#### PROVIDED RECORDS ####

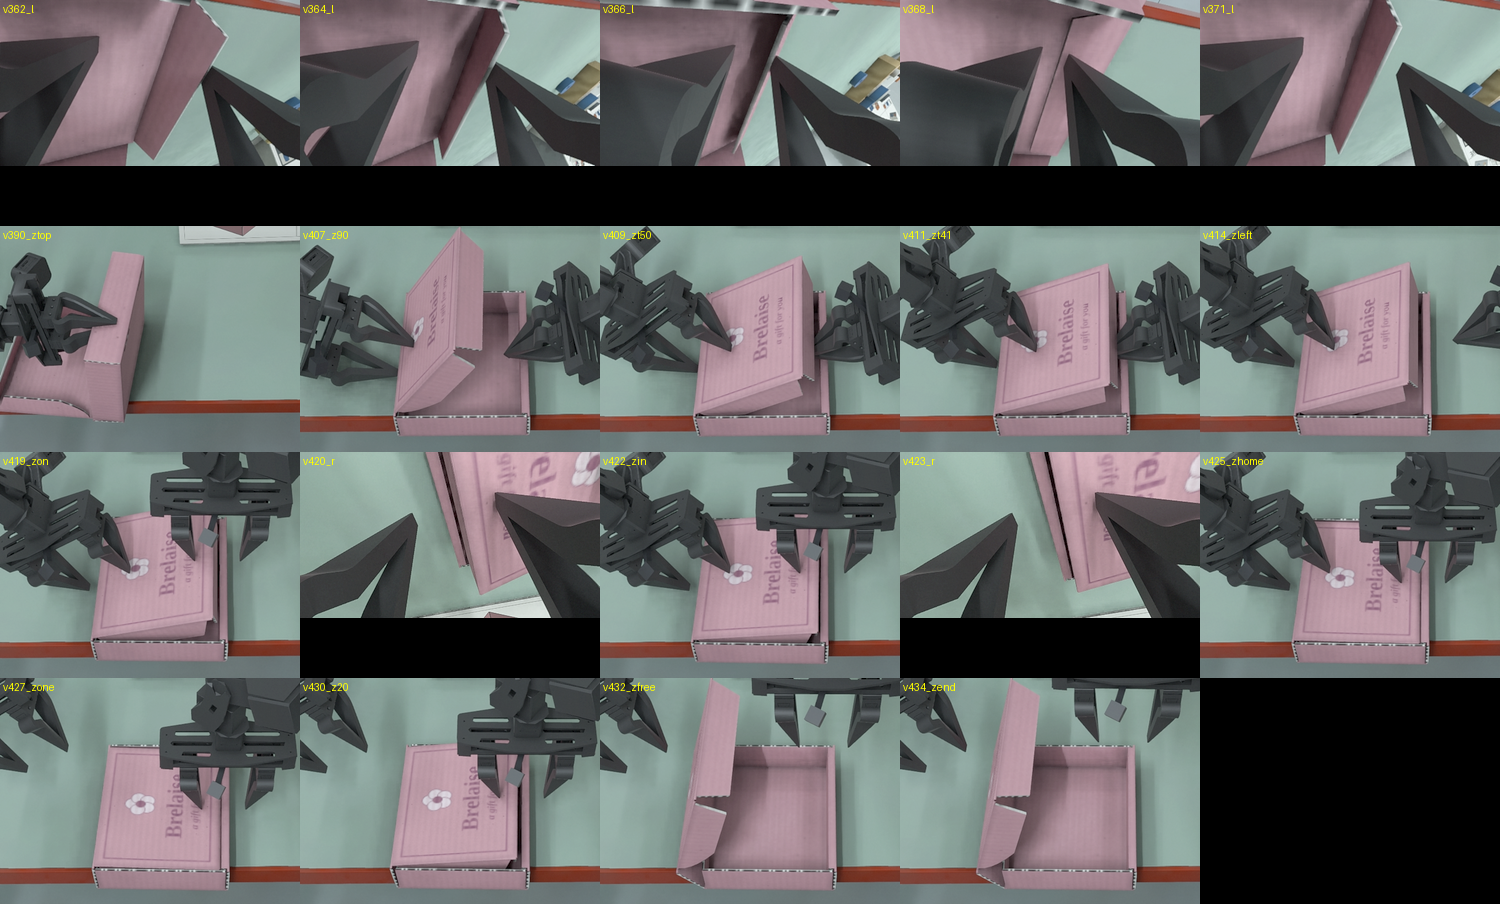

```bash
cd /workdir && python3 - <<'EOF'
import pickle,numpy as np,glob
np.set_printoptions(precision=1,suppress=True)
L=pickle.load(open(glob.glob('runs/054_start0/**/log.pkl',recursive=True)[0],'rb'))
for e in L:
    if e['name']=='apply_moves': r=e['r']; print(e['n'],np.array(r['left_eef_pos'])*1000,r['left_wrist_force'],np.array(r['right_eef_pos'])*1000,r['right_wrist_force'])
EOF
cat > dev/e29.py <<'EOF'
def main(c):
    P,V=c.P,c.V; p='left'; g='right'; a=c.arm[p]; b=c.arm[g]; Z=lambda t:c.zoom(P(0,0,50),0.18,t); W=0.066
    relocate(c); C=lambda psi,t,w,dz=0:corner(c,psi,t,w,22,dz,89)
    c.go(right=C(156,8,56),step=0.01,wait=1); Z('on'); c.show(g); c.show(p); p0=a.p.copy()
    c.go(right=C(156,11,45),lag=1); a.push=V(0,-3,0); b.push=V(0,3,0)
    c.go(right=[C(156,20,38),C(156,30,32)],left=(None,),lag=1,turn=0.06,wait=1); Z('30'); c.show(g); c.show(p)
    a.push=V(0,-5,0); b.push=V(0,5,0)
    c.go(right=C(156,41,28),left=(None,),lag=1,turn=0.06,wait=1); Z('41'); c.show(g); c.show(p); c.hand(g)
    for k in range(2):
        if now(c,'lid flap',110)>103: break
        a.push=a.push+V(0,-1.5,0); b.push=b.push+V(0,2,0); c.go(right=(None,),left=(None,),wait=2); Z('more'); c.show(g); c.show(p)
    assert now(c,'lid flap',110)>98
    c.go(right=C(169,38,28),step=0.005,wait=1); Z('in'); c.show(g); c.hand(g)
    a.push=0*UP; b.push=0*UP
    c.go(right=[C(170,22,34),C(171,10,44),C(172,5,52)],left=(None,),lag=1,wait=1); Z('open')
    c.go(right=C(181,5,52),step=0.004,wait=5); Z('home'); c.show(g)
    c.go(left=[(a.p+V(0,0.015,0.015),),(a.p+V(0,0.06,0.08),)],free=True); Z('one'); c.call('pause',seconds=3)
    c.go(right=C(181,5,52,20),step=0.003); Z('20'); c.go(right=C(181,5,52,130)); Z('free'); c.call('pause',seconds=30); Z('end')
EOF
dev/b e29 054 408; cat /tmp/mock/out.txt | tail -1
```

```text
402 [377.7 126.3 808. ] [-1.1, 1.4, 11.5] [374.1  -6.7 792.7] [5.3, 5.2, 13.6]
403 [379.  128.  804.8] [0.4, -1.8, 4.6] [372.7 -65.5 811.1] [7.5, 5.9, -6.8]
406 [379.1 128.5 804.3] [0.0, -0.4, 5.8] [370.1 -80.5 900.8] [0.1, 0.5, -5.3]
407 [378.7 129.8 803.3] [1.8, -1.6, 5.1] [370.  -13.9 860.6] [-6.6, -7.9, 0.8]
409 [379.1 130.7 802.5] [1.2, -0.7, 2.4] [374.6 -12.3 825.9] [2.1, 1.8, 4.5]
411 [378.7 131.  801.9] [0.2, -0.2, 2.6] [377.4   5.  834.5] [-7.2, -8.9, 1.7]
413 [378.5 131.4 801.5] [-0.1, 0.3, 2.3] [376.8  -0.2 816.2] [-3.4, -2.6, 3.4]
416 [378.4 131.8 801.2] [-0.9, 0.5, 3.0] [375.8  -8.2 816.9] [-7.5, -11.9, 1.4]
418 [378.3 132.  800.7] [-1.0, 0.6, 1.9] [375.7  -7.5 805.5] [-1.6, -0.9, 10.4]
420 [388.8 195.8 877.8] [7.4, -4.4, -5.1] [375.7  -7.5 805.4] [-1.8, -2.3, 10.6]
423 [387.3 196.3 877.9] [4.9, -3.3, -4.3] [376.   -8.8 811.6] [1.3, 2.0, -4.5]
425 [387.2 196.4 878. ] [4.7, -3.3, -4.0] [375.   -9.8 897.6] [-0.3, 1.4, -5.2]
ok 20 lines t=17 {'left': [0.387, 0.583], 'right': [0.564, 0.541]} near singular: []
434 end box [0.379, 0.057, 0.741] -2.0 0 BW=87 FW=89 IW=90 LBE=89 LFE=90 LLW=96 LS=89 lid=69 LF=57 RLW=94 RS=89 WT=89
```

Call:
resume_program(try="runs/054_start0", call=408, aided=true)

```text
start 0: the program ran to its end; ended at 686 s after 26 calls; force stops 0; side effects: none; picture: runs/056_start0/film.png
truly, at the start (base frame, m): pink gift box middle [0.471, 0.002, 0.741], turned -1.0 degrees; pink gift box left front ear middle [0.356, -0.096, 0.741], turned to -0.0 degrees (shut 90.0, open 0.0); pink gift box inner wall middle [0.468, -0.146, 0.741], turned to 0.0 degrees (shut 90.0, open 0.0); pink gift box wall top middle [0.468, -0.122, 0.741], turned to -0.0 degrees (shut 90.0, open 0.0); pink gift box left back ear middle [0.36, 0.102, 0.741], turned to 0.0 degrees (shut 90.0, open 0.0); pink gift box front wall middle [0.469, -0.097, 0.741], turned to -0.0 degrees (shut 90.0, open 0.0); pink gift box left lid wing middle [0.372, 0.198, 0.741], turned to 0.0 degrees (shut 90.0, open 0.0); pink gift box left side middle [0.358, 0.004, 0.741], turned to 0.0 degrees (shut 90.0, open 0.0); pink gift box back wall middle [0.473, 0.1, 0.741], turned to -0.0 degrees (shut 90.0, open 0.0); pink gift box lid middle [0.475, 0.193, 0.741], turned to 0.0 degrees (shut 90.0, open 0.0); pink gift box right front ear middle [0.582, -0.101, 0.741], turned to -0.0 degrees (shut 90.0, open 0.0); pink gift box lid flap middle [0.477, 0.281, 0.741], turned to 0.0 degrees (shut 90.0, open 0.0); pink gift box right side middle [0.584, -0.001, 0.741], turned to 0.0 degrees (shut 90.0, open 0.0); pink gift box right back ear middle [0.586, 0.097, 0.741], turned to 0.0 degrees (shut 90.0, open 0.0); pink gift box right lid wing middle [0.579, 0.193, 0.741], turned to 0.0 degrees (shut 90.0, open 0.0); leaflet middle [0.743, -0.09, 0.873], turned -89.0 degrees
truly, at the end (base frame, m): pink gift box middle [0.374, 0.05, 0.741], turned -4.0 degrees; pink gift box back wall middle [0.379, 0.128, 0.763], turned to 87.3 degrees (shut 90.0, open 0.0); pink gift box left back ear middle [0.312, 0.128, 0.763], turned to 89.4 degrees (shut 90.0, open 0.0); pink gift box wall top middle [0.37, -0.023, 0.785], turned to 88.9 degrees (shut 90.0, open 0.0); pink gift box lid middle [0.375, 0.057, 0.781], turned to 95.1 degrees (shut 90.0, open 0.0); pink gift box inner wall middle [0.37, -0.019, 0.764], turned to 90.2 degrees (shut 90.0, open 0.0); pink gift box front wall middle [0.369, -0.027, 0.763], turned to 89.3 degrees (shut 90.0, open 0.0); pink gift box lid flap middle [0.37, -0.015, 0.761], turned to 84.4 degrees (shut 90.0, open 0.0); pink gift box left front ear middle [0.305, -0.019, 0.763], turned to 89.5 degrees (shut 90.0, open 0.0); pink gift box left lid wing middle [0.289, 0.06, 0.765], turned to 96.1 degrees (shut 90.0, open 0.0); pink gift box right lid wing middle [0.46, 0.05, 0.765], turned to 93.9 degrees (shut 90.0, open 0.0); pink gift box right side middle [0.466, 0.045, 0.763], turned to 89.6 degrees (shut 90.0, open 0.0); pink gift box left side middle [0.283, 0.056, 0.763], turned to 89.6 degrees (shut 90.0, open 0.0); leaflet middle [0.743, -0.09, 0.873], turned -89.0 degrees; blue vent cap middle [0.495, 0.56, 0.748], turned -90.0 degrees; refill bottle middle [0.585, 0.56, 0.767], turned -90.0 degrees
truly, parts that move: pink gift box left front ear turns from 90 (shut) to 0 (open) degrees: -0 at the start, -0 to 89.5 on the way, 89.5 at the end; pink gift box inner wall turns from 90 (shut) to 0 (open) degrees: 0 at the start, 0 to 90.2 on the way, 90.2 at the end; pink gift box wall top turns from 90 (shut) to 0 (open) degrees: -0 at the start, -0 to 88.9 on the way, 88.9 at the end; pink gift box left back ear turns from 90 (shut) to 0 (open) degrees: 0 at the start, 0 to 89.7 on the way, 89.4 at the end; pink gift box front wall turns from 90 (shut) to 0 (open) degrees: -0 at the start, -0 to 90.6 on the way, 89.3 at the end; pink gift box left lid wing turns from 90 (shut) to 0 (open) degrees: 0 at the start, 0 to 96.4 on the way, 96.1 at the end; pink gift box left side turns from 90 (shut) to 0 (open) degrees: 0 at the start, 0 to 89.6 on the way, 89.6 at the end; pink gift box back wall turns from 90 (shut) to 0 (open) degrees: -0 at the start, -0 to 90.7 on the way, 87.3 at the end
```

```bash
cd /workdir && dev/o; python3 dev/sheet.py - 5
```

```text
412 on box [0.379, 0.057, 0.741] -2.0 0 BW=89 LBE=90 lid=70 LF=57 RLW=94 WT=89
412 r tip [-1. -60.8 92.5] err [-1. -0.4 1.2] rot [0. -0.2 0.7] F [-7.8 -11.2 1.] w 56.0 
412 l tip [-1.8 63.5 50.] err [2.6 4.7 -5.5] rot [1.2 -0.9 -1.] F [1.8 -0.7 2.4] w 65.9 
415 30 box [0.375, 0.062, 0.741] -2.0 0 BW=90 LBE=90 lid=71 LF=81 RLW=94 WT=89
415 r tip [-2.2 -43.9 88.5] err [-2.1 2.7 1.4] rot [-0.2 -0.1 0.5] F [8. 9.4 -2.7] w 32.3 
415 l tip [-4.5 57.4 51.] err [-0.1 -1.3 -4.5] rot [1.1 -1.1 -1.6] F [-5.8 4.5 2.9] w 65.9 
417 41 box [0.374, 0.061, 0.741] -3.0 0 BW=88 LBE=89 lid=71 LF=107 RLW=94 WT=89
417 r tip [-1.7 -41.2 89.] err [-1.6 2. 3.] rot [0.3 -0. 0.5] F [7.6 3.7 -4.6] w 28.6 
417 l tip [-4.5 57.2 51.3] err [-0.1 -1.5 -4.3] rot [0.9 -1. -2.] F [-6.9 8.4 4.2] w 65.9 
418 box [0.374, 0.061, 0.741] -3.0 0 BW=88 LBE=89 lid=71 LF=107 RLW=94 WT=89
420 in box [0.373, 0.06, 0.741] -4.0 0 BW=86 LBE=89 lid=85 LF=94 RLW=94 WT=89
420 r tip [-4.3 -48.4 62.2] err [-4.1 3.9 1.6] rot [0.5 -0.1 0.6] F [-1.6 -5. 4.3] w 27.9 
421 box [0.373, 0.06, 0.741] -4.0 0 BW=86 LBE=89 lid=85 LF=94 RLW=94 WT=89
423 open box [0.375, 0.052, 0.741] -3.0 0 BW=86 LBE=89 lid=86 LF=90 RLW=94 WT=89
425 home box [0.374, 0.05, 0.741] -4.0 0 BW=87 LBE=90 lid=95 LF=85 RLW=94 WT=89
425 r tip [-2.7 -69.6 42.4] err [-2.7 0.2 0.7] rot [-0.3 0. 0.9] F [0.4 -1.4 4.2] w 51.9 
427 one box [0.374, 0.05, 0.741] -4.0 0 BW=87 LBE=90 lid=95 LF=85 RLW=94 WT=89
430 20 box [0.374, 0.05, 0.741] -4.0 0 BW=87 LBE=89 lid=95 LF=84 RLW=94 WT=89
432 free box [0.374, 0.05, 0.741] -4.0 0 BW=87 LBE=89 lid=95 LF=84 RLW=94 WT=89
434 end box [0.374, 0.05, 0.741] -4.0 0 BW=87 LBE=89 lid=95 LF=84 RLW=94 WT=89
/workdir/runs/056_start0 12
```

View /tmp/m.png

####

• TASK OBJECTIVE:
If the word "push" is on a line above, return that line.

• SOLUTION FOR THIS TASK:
    c.go(right=C(156,11,45),lag=1); a.push=V(0,-3,0); b.push=V(0,3,0)
    a.push=V(0,-5,0); b.push=V(0,5,0)
        a.push=a.push+V(0,-1.5,0); b.push=b.push+V(0,2,0); c.go(right=(None,),left=(None,),wait=2); Z('more'); c.show(g); c.show(p)
    a.push=0*UP; b.push=0*UP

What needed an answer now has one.